This year started on a particularly pessimistic note in Cyprus. In December 2013, the latest attempt by the United Nations to bring the island’s Greek and Turkish Cypriot leaders back to the negotiating table had foundered. The two sides had been unable to reach an agreement on the wording of a joint statement that would have laid down the parameters for a renewed attempt to reunify the island.

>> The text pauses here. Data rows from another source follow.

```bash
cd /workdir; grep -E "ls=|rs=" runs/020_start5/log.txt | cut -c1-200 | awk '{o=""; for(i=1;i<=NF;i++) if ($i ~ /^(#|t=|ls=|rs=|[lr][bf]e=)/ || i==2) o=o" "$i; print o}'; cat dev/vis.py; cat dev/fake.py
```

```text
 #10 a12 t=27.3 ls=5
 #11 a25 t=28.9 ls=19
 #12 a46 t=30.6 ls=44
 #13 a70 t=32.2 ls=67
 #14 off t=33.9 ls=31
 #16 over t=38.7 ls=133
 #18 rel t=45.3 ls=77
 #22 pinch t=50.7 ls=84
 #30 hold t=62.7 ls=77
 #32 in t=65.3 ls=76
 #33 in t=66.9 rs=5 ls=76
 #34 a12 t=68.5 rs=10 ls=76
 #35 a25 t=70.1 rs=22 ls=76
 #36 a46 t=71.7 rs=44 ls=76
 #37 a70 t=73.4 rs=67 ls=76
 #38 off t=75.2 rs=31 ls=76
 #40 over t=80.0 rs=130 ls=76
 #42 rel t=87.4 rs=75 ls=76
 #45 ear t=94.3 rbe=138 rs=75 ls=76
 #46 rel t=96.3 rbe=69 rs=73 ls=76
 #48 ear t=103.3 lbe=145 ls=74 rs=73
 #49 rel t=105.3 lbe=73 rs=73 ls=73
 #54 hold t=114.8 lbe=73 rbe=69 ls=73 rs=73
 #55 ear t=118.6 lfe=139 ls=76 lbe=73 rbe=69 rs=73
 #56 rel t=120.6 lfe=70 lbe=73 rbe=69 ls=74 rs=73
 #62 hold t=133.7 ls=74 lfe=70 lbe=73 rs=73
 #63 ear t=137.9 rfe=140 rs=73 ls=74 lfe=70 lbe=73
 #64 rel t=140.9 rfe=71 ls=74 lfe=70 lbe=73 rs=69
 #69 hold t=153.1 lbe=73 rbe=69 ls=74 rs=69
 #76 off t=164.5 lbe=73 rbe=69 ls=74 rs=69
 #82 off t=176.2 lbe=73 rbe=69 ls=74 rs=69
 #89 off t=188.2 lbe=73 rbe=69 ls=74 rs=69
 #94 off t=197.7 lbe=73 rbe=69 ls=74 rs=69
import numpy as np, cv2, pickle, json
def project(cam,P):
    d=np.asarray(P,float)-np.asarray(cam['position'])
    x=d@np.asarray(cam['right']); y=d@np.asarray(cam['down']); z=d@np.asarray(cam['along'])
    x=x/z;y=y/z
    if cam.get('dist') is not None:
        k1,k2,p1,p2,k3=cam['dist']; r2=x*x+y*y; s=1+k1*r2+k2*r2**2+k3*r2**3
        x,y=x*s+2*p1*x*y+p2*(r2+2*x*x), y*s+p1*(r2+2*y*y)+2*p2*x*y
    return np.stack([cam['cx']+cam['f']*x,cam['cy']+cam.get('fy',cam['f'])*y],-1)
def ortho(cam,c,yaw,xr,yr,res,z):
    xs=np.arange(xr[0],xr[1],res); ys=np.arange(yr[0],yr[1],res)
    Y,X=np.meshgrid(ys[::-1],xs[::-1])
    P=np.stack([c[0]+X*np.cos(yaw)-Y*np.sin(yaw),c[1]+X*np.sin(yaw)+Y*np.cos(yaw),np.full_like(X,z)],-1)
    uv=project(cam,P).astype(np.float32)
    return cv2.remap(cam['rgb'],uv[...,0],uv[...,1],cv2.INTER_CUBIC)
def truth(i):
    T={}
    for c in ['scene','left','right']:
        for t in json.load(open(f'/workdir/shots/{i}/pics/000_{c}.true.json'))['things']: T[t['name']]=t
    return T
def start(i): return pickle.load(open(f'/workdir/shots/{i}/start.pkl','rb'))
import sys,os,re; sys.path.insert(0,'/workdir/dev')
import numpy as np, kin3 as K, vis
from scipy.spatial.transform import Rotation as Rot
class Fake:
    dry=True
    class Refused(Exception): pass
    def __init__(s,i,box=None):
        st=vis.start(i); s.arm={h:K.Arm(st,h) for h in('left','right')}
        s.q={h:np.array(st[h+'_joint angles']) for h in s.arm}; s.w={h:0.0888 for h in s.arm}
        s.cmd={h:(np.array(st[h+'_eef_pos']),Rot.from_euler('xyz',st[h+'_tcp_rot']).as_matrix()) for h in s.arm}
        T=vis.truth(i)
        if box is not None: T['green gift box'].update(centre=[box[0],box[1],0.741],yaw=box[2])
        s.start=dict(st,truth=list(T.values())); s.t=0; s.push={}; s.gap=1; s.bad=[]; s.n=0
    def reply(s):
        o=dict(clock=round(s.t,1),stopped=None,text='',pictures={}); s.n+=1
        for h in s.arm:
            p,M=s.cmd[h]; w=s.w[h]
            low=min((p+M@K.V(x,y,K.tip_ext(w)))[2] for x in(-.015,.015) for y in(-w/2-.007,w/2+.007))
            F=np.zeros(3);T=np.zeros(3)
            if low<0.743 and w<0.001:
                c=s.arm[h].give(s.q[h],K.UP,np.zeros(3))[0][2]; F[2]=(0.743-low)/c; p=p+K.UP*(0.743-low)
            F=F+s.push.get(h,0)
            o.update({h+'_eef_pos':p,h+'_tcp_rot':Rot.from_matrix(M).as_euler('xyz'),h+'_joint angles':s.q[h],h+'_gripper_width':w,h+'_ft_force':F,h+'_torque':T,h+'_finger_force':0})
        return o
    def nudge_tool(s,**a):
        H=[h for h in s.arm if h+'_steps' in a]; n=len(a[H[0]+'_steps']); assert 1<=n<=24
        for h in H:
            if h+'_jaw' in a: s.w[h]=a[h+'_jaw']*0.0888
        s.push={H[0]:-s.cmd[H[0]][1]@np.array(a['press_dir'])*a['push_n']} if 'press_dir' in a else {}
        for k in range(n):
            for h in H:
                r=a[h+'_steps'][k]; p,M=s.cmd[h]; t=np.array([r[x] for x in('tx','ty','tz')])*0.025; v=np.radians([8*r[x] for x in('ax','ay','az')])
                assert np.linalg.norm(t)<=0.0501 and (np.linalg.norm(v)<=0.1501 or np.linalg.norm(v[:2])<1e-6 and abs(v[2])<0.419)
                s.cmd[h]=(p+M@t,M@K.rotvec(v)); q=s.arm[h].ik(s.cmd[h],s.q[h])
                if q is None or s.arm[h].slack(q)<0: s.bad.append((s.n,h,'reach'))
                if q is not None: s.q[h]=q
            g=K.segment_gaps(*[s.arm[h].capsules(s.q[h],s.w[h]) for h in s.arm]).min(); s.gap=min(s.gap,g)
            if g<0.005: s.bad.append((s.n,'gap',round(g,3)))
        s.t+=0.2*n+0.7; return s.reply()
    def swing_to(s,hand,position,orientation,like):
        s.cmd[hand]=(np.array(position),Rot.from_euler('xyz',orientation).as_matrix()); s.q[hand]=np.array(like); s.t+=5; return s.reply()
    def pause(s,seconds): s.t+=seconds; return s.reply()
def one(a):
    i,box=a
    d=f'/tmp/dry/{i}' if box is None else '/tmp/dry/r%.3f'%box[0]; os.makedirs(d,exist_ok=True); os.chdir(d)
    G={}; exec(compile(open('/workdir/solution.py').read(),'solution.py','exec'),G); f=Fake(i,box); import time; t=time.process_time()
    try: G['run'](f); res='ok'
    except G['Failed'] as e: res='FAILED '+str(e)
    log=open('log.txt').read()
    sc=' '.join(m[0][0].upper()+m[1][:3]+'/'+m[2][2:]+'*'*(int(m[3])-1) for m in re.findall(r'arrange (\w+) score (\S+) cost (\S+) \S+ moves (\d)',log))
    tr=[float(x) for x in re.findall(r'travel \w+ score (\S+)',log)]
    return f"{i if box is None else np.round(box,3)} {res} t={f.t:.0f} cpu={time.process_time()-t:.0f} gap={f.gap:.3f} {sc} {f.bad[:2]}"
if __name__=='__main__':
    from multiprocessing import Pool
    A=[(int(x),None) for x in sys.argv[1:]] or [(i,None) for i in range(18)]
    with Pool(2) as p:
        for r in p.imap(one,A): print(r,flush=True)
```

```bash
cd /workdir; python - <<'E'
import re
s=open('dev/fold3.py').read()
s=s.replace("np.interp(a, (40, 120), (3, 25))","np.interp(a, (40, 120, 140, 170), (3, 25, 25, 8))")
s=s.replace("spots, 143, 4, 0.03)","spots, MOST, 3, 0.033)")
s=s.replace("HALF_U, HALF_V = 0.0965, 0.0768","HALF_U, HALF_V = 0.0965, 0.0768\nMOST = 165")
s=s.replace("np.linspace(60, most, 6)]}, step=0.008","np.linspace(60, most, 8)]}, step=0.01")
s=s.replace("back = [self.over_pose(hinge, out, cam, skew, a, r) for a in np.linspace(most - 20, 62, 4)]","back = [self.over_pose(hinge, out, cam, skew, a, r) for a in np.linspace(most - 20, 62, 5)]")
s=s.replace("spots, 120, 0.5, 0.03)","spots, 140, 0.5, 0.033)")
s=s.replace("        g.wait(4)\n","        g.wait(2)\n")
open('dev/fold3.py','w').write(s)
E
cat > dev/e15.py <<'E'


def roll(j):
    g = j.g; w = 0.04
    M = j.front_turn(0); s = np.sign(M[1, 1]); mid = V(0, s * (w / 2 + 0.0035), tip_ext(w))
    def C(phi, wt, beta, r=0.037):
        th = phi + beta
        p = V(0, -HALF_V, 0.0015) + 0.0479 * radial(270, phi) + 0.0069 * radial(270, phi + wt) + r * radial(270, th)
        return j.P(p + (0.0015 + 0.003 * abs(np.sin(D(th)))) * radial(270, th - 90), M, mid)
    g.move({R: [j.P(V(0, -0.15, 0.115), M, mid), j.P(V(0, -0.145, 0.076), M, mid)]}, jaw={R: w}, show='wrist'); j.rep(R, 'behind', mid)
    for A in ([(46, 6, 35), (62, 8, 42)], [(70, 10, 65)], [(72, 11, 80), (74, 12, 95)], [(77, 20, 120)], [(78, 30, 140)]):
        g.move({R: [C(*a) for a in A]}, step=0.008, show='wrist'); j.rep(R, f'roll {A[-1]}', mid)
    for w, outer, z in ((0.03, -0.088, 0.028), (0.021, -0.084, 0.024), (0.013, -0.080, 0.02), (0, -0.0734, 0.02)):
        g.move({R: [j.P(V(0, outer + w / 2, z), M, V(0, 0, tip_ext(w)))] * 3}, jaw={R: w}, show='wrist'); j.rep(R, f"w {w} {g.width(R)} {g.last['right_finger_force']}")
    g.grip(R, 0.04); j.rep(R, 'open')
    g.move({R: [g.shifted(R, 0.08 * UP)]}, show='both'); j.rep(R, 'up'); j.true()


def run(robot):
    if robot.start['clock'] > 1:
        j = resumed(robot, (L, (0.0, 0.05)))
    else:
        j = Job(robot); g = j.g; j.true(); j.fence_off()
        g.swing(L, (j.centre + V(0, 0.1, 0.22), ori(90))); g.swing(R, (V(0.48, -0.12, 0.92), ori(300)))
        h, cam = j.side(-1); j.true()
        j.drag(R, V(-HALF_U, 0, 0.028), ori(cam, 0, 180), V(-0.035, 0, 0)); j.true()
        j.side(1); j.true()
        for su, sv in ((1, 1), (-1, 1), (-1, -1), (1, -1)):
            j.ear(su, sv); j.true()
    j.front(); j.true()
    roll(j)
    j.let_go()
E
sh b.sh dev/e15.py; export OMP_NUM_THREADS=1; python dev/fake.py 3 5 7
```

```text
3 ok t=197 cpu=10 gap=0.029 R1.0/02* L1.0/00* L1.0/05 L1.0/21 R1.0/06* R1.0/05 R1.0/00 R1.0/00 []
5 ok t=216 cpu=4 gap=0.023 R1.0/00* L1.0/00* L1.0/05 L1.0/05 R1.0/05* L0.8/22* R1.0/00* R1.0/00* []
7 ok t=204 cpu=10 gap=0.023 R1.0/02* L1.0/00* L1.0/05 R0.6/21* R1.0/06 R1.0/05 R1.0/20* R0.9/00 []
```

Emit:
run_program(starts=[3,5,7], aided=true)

At the core of the dispute was a disagreement on the nature of sovereignty in any settlement. While the two sides have long agreed that any solution would see the creation of a federation made up of two states and respecting the existence of the two key communities on the island—a bizonal, bicommunal federation—the Greek Cypriots wanted an ironclad guarantee from the Turkish Cypriots that any new state would also be imbued with a single internationally recognized sovereign identity. In the Greek Cypriots’ view, this condition is crucial to guaranteeing that any new state will be stable and enduring. If the two states making up the federation are both vested with their own sovereignty, the fear is that the Turkish Cypriots may try to secede in the future by citing the precedent of the break-up of Czechoslovakia into two internationally recognized states.
And then, suddenly, on Feb. 8 it was announced that the two sides had finally managed to settle on a text. What made the news all the more surprising was that the deal had been brokered by the United States, rather than the United Nations.